I remember in 5th grade, a girl in my class by the name of Kim asked me out to some dance the school was putting on. Now, at the time I did know I wasn't really interested in girls but I chalked that up to being nine years old. Rather than telling her I wasn't interested I just kind of ignored the matter until she moved on. We don't spend that much time together but we are friendly and go on as if that thing never happened. But I am pretty embarrassed and still feel bad about it. Unlike nine year old me, you should be proud of how you handled the matter. Likewise I'm sure Horse Girl appreciates your doing whatever (is reasonable) to make her happy.

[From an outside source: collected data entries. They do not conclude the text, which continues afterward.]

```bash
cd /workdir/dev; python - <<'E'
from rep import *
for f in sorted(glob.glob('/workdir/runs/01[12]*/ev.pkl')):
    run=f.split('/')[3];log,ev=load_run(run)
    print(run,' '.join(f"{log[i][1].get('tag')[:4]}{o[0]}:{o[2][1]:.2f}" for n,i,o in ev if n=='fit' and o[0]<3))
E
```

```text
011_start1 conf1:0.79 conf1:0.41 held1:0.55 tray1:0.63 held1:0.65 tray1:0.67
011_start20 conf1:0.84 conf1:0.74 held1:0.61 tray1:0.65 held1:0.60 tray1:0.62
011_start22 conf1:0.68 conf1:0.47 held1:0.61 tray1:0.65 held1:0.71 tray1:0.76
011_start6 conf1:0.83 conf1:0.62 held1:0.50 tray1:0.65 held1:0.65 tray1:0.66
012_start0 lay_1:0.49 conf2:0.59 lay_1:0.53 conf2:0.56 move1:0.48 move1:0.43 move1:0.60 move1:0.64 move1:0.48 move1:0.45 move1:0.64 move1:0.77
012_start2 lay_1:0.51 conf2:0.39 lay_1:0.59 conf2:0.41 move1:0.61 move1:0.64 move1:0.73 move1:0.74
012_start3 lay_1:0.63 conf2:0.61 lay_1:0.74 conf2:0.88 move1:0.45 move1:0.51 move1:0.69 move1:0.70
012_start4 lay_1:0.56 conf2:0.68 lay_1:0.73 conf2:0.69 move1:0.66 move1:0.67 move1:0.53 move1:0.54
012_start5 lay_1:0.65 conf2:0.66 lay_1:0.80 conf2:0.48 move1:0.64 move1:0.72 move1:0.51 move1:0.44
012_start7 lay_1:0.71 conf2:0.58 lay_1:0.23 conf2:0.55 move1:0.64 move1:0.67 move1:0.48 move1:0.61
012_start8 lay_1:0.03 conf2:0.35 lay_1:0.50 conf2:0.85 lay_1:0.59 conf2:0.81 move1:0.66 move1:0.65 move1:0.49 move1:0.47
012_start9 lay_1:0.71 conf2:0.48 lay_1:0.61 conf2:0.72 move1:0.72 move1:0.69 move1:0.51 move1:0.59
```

secret agent woman said...

I suspect most straight women would have little trouble imagining being in a same-sex relationship. I'm solidly heterosexual, but I don't find the idea of being with a woman remotely repulsive. I think straight women tend to be less homophobic than straight men.

“You’re really healthy. You’re not too big, you’re not too small, and you take really good care of yourself.” This may be the worst compliment I've ever heard! You might as well have complimented her on having all her fingers and toes.

unokhan said...

wherever one finds affection, the seed of love may grow in unexpected ways

jo(e) said...

I love how honest you are being with yourself -- and with people around you.

Doctorboogaloo said...

You really sound like a great kid -- 'er, young man. But I feel I must tell you this: when a young lady asks you if she is pretty, the answer is always 'yes'. (In a pinch, you might get away with 'Are you kidding me?! You gotta be kidding me! What kind of dumb question is that?')

Terra Shield said...

It's good that you told her not to have hopes in the beginning itself due to your orientation. And I agree with secret agent woman about the compliment part. I know it's hard telling someone that they're pretty when you think they're not... if anyone told me I look healthy, I'd think they were calling me fat

Anonymous said...

Hey man, Im sorry I lost track of you for a while there. but I found you again, and quite a post to come in on.

First, good on you for coming out to your Bro. That wasnt so bad, was it.

As for Horse Girl, Im glad you guys are being cool and mature about the whole thing. I hope she finds her place and her beauty soon. she sounds like she deserves it.

Alyson said...

I'm glad you came clean with your brother.

And while I admire your honesty with Horse Girl...that compliment...oh dear lord.